2. Un quinquennat taillé pour les plus aisés
Suppression de l’ISF (remplacée par l’IFI). Flat tax à 30% sur les revenus du capital. CICE transformé en allègement pérenne des charges. Réforme de l’assurance chômage + réforme des retraites. Faible taxation des superdividendes (+ explosion des versements entre 2017-2023).
3. Le « quoi qu’il en coûte »… pour les grandes entreprises
Soutien massif aux grands groupes durant le Covid. Plans de relance peu contraignants sur les conditions sociales ou écologiques. Faibles contreparties demandées (pas de limitation des dividendes).
4. Le RN, outil ou épouvantail ?
Un ennemi commode pour disqualifier la gauche (« c’est moi ou le chaos »). Absence de véritable combat politique ou judiciaire contre le RN. Laxisme vis-à-vis des idées d’extrême droite dans le débat public. Références implicites à une « dédiabolisation utile » pour le système.
5. Le coup de poker de la dissolution
Résultats européens de 2024 : RN en tête, gauche divisée. Macron dissout — malgré les risques — espérant un effet de surprise. Objectif possible : provoquer une recomposition, fragiliser durablement la gauche, valider une alliance tacite avec une droite plus dure.
6. Une gauche affaiblie, un RN renforcé, les riches protégés
Le spectre d’une cohabitation « molle » avec un RN limité par la Constitution. Macron comme « garde du coffre-fort » jusqu’en 2027. Risque réel : le RN accède au pouvoir mais ne touche pas aux intérêts des ultra-riches.
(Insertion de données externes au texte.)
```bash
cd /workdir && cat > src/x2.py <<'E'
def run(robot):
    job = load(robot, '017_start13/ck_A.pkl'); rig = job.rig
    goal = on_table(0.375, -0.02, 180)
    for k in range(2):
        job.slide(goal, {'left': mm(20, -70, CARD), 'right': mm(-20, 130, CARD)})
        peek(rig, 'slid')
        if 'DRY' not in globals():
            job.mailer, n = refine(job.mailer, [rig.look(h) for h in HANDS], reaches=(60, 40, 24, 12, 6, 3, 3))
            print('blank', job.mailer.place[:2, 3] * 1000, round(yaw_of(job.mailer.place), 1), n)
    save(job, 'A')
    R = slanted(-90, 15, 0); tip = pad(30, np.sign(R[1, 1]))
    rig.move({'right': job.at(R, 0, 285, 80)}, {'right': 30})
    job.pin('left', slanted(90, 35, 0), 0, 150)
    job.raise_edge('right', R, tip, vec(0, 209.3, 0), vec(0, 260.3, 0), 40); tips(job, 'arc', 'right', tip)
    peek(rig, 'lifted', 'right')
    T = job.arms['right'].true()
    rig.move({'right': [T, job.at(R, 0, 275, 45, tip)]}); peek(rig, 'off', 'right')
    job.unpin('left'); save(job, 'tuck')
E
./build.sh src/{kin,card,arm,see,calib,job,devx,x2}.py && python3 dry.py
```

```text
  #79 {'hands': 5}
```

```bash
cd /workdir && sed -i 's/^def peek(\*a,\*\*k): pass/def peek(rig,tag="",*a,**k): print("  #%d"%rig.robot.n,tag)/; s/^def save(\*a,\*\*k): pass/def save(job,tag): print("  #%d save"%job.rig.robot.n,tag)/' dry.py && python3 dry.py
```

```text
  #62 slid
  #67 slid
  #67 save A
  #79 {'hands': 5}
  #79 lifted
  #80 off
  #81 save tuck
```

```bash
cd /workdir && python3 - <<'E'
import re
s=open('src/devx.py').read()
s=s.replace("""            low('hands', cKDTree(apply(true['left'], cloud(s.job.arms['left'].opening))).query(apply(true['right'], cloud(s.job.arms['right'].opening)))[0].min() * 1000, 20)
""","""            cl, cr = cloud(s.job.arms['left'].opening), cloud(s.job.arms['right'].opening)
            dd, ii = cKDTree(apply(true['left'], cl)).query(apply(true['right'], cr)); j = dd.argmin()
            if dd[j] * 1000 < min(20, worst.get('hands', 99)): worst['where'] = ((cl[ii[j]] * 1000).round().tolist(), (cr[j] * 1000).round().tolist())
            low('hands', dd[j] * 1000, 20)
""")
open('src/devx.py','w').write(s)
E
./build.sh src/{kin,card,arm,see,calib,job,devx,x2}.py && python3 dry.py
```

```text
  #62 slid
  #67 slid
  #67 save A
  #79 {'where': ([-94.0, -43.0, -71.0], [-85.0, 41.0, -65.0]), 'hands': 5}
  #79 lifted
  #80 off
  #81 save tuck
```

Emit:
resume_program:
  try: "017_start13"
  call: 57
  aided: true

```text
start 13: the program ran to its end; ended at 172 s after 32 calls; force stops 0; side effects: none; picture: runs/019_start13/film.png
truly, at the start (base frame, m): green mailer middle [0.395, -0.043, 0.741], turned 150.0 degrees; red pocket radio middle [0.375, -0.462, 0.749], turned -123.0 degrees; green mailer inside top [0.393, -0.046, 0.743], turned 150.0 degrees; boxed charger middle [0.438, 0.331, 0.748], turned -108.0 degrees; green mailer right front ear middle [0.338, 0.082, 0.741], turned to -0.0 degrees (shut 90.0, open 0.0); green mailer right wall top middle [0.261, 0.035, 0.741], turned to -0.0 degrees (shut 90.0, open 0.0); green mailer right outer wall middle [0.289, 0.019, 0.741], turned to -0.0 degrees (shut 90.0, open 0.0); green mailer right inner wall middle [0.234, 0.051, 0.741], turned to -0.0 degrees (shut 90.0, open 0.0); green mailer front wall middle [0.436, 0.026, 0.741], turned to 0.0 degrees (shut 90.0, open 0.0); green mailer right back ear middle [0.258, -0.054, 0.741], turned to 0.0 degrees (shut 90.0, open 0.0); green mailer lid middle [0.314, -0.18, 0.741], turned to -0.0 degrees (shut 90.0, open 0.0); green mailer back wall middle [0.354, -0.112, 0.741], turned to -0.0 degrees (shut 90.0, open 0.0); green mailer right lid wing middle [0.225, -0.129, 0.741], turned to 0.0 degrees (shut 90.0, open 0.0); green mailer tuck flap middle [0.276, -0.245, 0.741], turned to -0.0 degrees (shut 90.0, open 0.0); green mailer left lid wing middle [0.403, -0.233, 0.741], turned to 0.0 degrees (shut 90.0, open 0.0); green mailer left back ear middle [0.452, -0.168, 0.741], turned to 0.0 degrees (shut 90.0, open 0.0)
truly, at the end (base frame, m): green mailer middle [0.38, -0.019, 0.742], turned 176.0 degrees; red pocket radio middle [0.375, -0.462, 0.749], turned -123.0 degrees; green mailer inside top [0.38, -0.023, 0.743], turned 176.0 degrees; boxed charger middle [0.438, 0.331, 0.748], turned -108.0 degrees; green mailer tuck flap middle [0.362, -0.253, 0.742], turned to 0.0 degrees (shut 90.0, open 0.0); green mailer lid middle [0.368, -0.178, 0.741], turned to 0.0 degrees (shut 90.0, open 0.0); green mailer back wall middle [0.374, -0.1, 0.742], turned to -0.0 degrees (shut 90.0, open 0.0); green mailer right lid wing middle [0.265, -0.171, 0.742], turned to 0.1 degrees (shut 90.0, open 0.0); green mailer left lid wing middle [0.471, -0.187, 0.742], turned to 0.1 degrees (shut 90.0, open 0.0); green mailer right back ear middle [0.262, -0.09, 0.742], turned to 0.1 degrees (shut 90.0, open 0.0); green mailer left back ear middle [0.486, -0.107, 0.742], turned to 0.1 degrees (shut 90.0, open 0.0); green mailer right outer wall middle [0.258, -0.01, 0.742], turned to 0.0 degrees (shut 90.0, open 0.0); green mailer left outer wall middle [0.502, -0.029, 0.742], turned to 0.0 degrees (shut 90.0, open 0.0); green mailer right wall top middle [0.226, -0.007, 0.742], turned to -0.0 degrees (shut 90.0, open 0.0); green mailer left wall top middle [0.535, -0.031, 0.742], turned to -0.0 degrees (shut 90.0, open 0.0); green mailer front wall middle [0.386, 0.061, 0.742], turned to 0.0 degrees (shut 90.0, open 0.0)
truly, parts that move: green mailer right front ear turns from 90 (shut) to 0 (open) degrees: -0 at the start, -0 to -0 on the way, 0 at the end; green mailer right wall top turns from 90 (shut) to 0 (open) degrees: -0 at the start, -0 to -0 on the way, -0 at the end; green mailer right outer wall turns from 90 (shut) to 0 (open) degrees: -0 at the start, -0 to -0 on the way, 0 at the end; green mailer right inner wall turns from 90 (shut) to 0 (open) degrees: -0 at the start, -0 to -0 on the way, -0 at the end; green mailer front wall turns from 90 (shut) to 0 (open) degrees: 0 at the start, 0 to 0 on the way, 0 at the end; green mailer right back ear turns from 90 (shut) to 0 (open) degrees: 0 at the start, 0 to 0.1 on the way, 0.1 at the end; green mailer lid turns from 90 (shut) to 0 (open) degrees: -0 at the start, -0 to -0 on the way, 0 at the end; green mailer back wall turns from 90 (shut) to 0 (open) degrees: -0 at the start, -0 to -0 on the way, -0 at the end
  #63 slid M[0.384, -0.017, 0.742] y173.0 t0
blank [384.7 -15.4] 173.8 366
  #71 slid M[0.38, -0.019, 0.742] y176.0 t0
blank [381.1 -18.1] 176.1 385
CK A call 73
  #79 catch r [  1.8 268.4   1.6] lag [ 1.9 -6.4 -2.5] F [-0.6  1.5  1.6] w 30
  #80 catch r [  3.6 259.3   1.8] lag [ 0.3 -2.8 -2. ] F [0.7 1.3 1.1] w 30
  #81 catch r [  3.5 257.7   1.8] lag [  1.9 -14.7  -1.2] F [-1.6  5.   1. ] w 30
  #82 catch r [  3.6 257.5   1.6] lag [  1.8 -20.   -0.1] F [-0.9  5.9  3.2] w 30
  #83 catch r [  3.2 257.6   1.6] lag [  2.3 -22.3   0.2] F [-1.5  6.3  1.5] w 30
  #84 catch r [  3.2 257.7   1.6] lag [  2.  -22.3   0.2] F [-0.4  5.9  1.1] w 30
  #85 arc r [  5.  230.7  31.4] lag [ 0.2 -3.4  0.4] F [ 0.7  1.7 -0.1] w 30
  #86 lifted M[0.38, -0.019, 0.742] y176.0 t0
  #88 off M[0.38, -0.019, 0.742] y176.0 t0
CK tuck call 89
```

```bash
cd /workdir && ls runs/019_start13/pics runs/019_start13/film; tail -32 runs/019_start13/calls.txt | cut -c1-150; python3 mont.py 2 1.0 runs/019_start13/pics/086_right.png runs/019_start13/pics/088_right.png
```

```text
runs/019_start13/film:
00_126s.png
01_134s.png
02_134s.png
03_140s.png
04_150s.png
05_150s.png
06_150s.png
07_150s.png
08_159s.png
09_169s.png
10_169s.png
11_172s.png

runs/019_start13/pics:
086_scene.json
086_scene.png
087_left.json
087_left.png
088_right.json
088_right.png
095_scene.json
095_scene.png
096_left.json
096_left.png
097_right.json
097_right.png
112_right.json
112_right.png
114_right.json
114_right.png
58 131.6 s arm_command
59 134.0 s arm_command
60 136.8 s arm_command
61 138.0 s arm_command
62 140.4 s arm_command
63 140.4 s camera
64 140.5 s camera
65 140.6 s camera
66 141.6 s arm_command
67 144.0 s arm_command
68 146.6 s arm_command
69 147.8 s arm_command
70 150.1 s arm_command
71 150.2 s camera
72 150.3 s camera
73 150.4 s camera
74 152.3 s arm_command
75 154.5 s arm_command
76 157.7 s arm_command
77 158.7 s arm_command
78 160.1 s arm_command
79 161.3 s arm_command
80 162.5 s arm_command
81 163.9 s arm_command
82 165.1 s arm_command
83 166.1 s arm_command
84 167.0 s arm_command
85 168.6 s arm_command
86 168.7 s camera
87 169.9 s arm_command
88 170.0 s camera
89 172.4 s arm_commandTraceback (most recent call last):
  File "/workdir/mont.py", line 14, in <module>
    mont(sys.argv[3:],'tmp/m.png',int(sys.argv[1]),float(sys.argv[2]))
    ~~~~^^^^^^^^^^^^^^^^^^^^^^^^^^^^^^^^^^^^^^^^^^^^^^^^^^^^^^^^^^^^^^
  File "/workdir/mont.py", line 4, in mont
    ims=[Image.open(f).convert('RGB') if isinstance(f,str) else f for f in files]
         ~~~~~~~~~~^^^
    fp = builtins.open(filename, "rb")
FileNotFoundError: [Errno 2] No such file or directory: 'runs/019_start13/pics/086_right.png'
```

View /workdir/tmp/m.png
Un RN garant de l’ordre sans toucher au capital
Paradoxalement, si le RN accédait au pouvoir, sa fonction ne serait pas tant de renverser l’ordre établi que de le maintenir. Le parti d’extrême droite a su séduire une large part des forces de police et de gendarmerie, en défendant une ligne sécuritaire dure, parfois jusqu’à l’outrance. Ce soutien mutuel ouvre la voie à une forme de « stabilité autoritaire » : le RN serait en capacité de réprimer fermement les mouvements sociaux, les colères des quartiers populaires ou les manifestations d’ampleur comme celles des Gilets jaunes, tout en protégeant les intérêts des possédants. Ainsi, dans une logique de classe inversée, le RN, présenté comme antisystème, deviendrait le garant de la paix sociale — au profit des classes dominantes.
7. Un président sans avenir politique, mais un avenir tout court
Aucune possibilité de réélection. Perspective de reconversion dorée dans les cercles financiers internationaux. Exemple d’autres ex-dirigeants passés à la finance (Draghi, Barroso, Schröder…).
Conclusion
Et si Macron avait compris que le pire pour les ultra-riches ne serait pas le RN, mais une gauche vraiment populaire au pouvoir ? Dans cette hypothèse, toute stratégie destinée à bloquer l’un en laissant monter l’autre devient non seulement compréhensible, mais rationnelle. Reste à savoir si ce jeu dangereux ne finira pas par échapper à ses auteurs.